Он был предельно осторожен, но власти Нагасаки тоже не дремали. Подобно тому как первосвященник Каиафа вознаградил Иуду за то, что тот предал Господа, японские власти вознаграждали доносчиков. А тех, кто укрывал у себя священников и монахов, казнили. Христиан подвергали страшным пыткам, не только чтобы заставить отречься от веры, но и чтобы принудить их выдать скрывающихся миссионеров.
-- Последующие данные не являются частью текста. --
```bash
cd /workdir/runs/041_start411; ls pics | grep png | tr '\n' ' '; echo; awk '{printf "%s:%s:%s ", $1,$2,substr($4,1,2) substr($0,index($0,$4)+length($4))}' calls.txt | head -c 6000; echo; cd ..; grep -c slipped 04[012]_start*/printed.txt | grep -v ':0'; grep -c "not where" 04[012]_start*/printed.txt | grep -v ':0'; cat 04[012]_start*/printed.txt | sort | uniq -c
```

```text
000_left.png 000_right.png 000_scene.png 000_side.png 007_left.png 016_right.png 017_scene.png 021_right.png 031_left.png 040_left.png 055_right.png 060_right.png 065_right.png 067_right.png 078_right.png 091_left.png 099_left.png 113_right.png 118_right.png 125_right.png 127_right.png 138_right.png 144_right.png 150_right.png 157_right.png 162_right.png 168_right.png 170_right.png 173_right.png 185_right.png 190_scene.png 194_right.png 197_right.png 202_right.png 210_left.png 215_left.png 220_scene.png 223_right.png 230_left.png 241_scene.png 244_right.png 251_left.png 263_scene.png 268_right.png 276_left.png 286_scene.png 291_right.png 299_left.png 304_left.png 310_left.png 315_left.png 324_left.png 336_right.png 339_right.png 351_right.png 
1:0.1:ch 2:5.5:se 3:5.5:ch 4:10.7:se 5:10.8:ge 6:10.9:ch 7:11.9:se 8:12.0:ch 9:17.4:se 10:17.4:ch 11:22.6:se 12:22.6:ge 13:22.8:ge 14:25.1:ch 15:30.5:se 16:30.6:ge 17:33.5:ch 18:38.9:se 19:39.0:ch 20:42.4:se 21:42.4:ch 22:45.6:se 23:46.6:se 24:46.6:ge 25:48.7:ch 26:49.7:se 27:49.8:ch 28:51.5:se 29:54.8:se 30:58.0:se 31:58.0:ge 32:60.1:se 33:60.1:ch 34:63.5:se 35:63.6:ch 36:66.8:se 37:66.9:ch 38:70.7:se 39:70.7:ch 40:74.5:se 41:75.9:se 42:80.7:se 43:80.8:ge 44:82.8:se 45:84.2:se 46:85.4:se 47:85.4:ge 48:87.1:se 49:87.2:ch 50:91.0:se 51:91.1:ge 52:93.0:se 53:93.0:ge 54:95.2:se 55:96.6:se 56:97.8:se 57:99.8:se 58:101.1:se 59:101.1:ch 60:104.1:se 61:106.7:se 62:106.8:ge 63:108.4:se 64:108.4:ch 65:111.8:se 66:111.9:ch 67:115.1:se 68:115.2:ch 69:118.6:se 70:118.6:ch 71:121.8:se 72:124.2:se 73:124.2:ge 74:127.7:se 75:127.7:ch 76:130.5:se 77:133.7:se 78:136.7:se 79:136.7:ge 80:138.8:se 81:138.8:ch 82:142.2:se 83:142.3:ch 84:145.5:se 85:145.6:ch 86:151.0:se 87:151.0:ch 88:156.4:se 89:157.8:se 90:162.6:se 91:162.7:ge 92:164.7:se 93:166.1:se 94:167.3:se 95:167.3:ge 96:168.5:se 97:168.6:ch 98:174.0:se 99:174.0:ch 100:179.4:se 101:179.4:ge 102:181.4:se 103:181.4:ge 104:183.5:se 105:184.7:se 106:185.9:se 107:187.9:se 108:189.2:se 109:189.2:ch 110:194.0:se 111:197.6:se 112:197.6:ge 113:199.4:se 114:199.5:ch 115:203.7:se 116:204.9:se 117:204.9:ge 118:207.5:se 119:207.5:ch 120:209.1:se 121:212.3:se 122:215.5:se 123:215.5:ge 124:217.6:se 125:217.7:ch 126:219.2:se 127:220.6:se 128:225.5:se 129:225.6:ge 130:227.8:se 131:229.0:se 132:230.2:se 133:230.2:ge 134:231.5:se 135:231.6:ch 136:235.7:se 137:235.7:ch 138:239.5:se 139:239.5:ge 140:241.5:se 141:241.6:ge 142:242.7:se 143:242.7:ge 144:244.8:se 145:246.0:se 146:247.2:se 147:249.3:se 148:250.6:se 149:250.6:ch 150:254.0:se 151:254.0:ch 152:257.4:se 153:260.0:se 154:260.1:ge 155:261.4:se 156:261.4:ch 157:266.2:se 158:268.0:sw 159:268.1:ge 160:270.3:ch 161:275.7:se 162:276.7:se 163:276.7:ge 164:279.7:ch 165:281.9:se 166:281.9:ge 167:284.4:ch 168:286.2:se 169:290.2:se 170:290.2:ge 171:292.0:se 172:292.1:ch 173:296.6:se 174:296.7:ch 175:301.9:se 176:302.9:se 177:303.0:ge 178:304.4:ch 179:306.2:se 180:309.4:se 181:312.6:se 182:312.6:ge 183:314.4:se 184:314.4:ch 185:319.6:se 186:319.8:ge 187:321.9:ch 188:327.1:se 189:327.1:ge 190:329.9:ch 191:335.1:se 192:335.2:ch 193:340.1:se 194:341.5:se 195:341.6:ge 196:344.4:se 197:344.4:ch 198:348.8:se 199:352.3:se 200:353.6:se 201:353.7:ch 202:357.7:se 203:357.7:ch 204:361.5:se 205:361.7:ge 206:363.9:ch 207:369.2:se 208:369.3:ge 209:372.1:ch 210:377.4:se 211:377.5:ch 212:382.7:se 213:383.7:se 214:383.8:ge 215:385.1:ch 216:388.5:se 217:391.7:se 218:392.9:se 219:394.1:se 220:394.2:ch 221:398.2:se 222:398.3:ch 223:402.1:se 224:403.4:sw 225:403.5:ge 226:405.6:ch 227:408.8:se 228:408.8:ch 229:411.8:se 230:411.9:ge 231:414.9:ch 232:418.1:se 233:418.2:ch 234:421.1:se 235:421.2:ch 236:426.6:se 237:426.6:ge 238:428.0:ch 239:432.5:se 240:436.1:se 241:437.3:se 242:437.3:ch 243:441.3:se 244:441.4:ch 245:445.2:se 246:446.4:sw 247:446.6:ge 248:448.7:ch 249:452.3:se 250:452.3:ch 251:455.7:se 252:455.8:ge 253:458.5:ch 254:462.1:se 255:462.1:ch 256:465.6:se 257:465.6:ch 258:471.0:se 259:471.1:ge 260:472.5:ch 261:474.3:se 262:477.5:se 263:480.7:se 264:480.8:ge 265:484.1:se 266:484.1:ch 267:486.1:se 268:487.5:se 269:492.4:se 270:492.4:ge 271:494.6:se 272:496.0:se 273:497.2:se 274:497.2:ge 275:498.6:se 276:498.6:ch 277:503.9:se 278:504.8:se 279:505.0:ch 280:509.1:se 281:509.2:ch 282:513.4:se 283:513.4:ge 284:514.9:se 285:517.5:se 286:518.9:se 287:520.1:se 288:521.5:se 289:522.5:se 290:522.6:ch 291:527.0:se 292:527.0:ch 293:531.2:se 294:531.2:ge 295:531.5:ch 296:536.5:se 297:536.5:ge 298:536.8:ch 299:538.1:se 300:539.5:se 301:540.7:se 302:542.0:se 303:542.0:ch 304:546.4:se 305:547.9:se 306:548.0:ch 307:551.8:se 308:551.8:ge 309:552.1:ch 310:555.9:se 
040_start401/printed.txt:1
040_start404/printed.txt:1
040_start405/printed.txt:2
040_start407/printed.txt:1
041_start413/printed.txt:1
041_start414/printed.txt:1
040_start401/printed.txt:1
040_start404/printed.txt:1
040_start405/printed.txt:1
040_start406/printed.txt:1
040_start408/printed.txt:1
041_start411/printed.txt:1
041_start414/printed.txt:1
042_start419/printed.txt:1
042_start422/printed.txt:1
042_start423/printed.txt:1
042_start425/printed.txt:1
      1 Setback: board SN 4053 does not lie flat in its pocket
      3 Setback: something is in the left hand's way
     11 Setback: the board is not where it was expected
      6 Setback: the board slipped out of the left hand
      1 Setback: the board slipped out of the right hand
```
— Самое ужасное, — говорил отец Васкес, — что мы уже не можем верить даже своей пастве. Мы всегда опасались, что те, кому мы верили, отрекутся от нас. Поэтому я и верующим не рассказывал, где скрываюсь. Я знаю священников, которые были схвачены властями на следующий же день после того, как доверили свою тайну. Жить, никому не доверяя, — это был сущий ад.

Я спросил, жив ли мой старый товарищ отец Диего. Я не мог забыть этого беспомощного, но добрейшего человека с красными, точно заплаканными, глазами.

— Отец Диего заболел и умер, — сказал Луис Сасада. — Это случилось, когда нас собрали в Фукуде, недалеко от Нагасаки, чтобы выслать из страны. Могилы нет. Чиновники сожгли труп и пепел бросили в море. Они делают это для того, чтобы в Японии не осталось даже праха тех, кто был христианином.

— Наверное, нас тоже скоро сожгут и пепел бросят в море…

Я покорно приму любую судьбу, уготованную мне Господом, подобно тому как плод вбирает в себя ласковые лучи осеннего солнца. Я не воспринимаю близкую смерть как поражение. Я сражался с Японией и ею же повержен… В памяти моей воскрес образ старика, сидевшего в бархатном кресле. Наверное, он думал, что победил нас. Но ему никогда в жизни не понять смысла того, что смерть Господа нашего на кресте перевернула мир. Видимо, он считает, что все вернется на круги своя, когда меня сожгут, а пепел бросят в море. Но это будет только началом. Подобно тому как смерть на кресте Господа нашего Иисуса явилась началом всех начал. Я превращусь в один из камней, которыми рано или поздно будет замощена японская трясина. Когда-нибудь уже другой миссионер, стоя на этом камне, превратится в еще один камень на японской трясине.

В темноте я молился за Хасэкуру и Ниси, с которыми расстался на Лусоне, за покойного Танаку. Где сейчас Хасэкура и Ниси, что с ними? Не знаю. Не знаю и того, сохранили они в своем сердце хоть капельку христианской веры или нет. С каждым днем меня все сильнее охватывает желание просить прощения за мои грехи перед ними — пусть они и проистекали из самых добрых побуждений и уверенности в своей правоте.

Я и впрямь прибегал к обману, уговорам, посулам, использовал их в собственных целях. Я и христианство заставил их принять ради своих честолюбивых целей. Но ведь благодаря этому они теперь воедино связаны с Господом. Одно это — великое утешение для меня. И поэтому вместе с глубоким раскаянием меня охватывает чувство радости. Господь не покинет их!

Господи, не оставляй Хасэкуру, Ниси и Танаку. Лучше возьми мою жизнь во искупление того, что я совершил. И, если это возможно, сделай так, чтобы они поняли, что все мои помыслы были чисты — я хотел нести свет их стране, Японии.